Teamwork isn't a curse word. And the fighter should be relying on the entire party for damage mitigation - otherwise every monster in the fight is targeting one guy, and he's not getting any healing...But, again, the catch is that any class designed to fill the roll of the bard/druid/cleric should have access to those spells or comparable abilities. Otherwise they cannot fully do their role. It's like making a tank with d6 hit points; yeah, you might have the high AC but you can't stand up to many attacks. Relying on other classes to use those spells doesn't work, since that means the class isn't filling its role. That's like the fighter relying on the rogue for some damage mitigation or the evoker wizard requiring the ranger to keep their damage high.
Which is sort of my point - it shouldn't be that way, and it really doesn't have to be unless you're unwilling to say that in a world where we have examples of non-magical fantastical things, that anything a martial character does cannot be fantastic.Especially since, half the classes in the game don't get the spells. If you're a party with a warlord and three other characters pulled from the list of barbarian, fighter, monk, rogue, wizard, sorcerer, warlock (or even a bard that doesn't take those spells) and someone gets diseased or blinded then the warlord isn't going to be able to help. They have to stop adventuring and go find a temple or roll up a new character.
Not sure what your trailing off sentence was, but allowing extra attempts to 'shake it off' seems on a par with hoping that the cleric has prepared the right spell today.A new save would be good. But it's super easy to fail a save even with advantage. And that'd be a great warlord power.

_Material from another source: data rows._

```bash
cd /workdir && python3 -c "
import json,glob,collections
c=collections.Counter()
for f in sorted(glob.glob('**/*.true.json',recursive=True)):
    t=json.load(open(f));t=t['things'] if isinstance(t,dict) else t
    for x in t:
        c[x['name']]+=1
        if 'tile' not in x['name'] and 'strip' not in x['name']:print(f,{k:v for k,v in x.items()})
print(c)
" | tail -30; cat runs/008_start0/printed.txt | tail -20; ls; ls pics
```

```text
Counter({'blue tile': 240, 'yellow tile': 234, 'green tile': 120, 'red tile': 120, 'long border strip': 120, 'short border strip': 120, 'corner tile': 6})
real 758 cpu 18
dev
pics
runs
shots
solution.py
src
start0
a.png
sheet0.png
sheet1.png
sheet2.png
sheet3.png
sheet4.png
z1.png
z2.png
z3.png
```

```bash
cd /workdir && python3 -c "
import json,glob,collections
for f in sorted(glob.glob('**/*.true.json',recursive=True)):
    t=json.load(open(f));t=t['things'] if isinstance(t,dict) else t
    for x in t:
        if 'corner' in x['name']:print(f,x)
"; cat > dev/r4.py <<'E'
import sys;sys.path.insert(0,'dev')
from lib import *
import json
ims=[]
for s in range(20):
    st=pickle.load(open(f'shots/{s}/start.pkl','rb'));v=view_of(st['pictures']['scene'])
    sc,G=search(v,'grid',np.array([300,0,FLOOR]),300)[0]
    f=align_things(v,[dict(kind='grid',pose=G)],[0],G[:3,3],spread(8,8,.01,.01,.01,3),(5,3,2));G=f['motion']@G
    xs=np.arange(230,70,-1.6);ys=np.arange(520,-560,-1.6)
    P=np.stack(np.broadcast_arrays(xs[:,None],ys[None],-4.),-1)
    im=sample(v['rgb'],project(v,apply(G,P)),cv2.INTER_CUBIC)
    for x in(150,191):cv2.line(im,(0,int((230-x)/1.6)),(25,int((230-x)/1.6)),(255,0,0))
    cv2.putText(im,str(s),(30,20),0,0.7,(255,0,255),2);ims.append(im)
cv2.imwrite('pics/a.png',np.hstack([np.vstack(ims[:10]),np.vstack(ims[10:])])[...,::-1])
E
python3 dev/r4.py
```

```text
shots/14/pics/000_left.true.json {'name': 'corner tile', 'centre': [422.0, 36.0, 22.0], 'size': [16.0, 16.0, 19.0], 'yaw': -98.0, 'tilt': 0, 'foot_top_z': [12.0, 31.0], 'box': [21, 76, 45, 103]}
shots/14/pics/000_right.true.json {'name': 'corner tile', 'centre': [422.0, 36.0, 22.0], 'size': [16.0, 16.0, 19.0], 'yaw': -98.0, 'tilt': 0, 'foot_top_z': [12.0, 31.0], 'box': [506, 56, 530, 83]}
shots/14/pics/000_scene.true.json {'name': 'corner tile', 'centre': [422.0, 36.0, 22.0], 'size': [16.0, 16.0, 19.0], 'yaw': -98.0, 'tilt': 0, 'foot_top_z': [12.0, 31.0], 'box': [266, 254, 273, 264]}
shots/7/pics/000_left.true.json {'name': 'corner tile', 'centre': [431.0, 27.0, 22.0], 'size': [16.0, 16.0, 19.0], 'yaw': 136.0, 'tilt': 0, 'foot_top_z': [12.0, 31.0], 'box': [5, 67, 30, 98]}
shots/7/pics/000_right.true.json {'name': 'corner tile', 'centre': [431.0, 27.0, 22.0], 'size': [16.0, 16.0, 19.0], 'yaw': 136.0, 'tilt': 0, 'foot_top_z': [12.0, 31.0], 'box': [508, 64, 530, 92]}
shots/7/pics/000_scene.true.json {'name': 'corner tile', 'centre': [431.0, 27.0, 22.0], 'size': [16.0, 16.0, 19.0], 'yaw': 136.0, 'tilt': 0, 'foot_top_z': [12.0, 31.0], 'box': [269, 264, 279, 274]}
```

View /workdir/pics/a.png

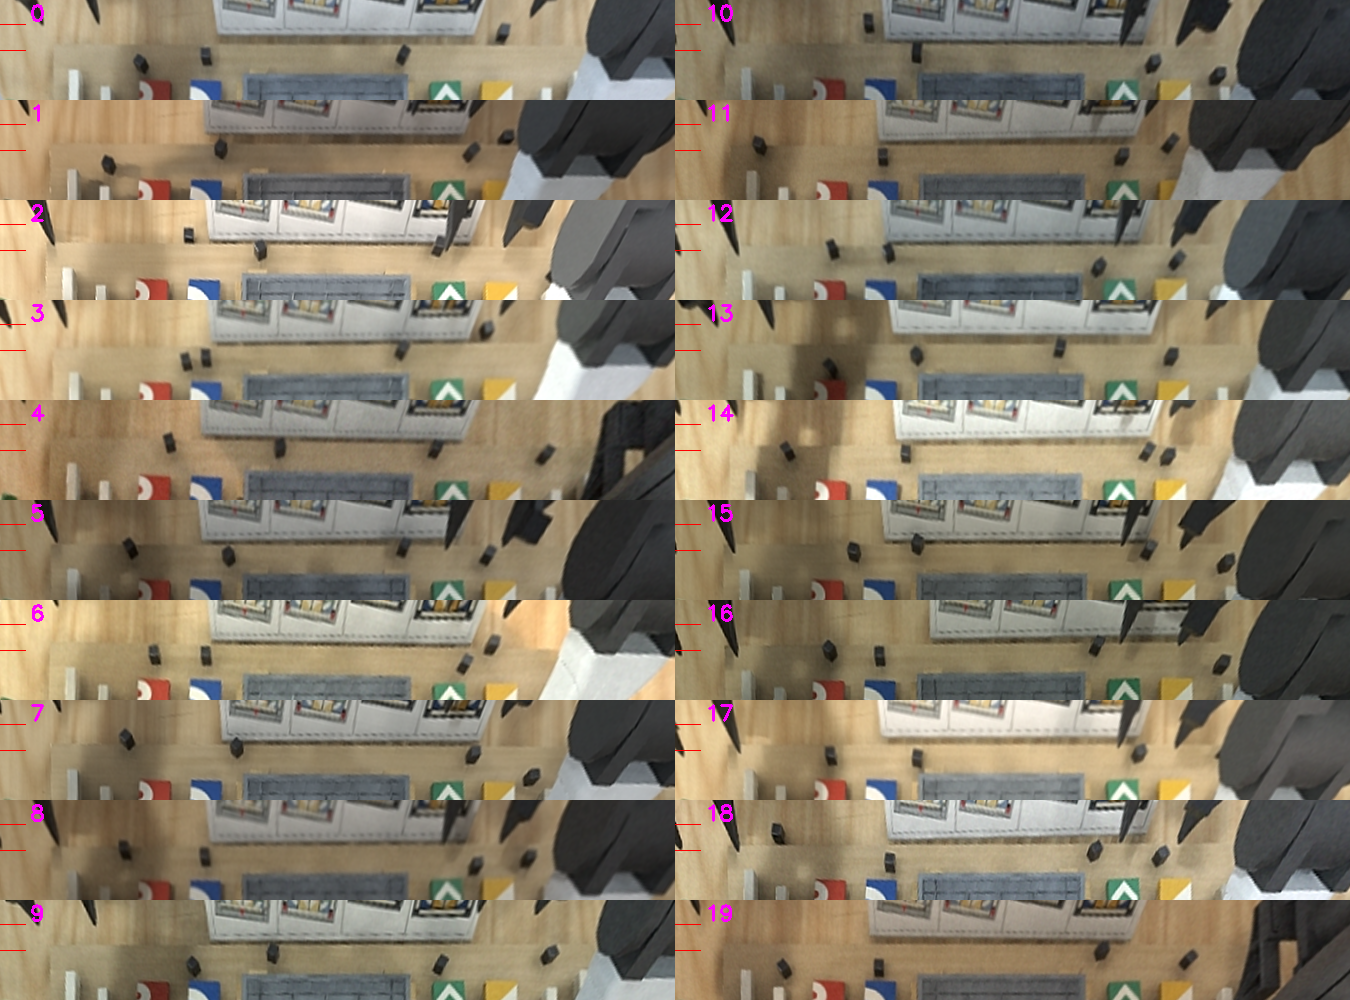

"Shake it off - as an action you may spend a superiority die to allow an ally to reattempt a save against a condition or effect that currently affects them. They may add the superiority die to their save result. The save is against the original DC of the effect."
Personally I would rather create a viable party. I think that does include getting unconscious people back on their feet, and I see that as being something that should be possible without magic.But if we're accepting a warlord that's not quite a full healer - if we have to accept one that is "close enough" but cannot do everything - that can also apply to things like not easily getting unconscious creatures back in the fight. Or using temporary hit points instead of restoring health. Because they're not replacements for a cleric/druid/bard but their own class entirely, in the same way a warlock can kinda replace a wizard but not in every way and a ranger or bard can kinda replace a rogue but not in every way. We can worry less about fitting some arbitrary "role" that doesn't *really* exist as a design space in the game and focus on making a warlord that is really good at doing warlordy things rather than a warlord that is really good at doing clerical things.
Further, I think that with an expanded maneuvers system, the battlemaster is the class to do it.